Лаврентьев шел к столяру послушать московскую передачу и тоже усмехался в сумерках. До чего смешные и требовательные девчонки — даже жениться не дадут. Ну и девчонки!..
4С тех пор как в Воскресенском не стало клуба, собрания колхозников происходили в школе. Школа была новая, построенная перед самой войной, бревенчатая, с большими высокими окнами; вокруг нее за последние годы разросся молодой сад; как большинство сельских школ, стояла она за околицей, в поле.
В школе устраивались и вечера самодеятельности, танцы, лекции; собирались тут и коммунисты. Но собирались не в зале, где было слишком просторно для пятнадцати человек, а в каком–либо из классов.
Каждый раз, когда Лаврентьев входил в комнату с черными партами, когда разглядывал цветные литографии на стенах, изображавшие флору различных частей света, карту полушарий, доску с белесыми следами размазанного мела, горшки с геранями на подоконниках; когда, сидя на тесной для него парте, вдыхал специфический школьный воздух — смесь запахов дезинфекции и протопленных печей, — он не мог не вспомнить свои школьные годы, свою школу, своих товарищей.

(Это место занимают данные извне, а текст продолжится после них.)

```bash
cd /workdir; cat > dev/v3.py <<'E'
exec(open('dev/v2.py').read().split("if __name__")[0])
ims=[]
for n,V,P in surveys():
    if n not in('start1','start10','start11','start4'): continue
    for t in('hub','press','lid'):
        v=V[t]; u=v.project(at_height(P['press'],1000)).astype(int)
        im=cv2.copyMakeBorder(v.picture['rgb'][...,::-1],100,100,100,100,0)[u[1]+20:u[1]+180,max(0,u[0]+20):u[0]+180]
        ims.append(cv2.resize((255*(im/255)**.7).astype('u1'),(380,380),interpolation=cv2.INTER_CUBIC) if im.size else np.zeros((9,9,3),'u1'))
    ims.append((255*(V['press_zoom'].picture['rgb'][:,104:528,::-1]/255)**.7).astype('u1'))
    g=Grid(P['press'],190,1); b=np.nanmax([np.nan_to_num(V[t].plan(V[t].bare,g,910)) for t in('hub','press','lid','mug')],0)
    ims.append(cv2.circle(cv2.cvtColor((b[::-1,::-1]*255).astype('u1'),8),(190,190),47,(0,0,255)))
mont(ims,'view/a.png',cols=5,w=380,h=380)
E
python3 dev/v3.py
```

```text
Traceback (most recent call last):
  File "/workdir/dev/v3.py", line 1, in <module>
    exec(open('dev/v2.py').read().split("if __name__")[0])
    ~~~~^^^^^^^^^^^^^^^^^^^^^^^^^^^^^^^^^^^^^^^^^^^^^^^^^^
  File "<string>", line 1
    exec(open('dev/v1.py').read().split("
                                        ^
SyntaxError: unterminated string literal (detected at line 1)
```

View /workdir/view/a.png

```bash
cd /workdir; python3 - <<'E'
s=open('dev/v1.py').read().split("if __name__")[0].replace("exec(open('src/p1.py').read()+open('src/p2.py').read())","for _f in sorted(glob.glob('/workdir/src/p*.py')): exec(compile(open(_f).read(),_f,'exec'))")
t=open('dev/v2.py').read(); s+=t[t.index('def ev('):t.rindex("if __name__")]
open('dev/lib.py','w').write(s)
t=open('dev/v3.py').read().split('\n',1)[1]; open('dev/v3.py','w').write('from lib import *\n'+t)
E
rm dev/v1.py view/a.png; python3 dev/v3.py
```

Школьные годы занимают длинный и богатый впечатлениями период жизни человека. Они оставляют о себе долгую и светлую память. Мы до старости помним тех, с кем играли на переменах в перышки, делились завтраком, решали вместе арифметические столбики — легкие, добрые столбики, на смену которым пришли затем мучительно трудные операции извлечения корней, — помним, но, разбредясь по всей стране, теряем друг друга из виду, и часто — навсегда. Только мелькнет иной раз в газете фамилия — Малаховский, генерал артиллерии. Задумаешься: а не Валька ли это, большеголовый, длиннорукий силач Валька? Он ведь и в самом деле увлекался пиротехникой, взрывал на школьном дворе какие–то «лягушки» из пороха и оберточной бумаги и, не выучив немецкого, чтобы сорвать этот ненавистный ему урок, накладывал в чернильницы карбида, отчего по классу распространялось дьявольское зловоние. Или из театральной афиши узнаешь, что Верочка Осокина, писклявая девчушка с похожими на рожки бантиками над ушами, стала артисткой, что ее фамилию печатают крупно, значит, уже известная. Но вот Малаховский, вот Осокина… А где же Катя Цветкова, степенная толстуха, так объяснявшая разницу между термометрами Цельсия и Реомюра: «Реомюр разделил свой бок на восемьдесят частей, а Цельсий на сто». Где Аркадий Перевощиков, который, вызывая всеобщую зависть мальчишек, мог пробежать на руках весь школьный коридор? И где, наконец, Тося Андреева, к ногам которой вы в пятнадцать лет положили свое встревоженное первой любовью и, как вам казалось, жестоко разбитое сердце? Вы с ней гуляли по Семинарскому саду, держась друг от друга на добрую сажень, и говорили о всяческих весьма значительных вещах. О космосе: как это он не имеет границ. Удивительно. Об Икаре: хотелось бы взлететь к солнцу. Об ученом коте Тосиной бабушки: он умел мурлыкать краковяк из оперы «Иван Сусанин», наслушался граммофона. Да, да, умел, умел, умел…
Говорили обо всем, но только не о том, о чем бы вам хотелось. Об этом вы лишь вздыхали и безмолвно твердили друг другу глазами. Где же вы, Тося Андреева? Есть ли еще у вас моя фотография — мальчишка в кепочке, впервые повязавший полосатый галстук? А я вашу храню до сих пор — вы на ней по–прежнему такая же гордая, полная достоинства от сознания славы самой красивой девочки во всей нашей части города, на всех двенадцати улицах за Федоровским ручьем…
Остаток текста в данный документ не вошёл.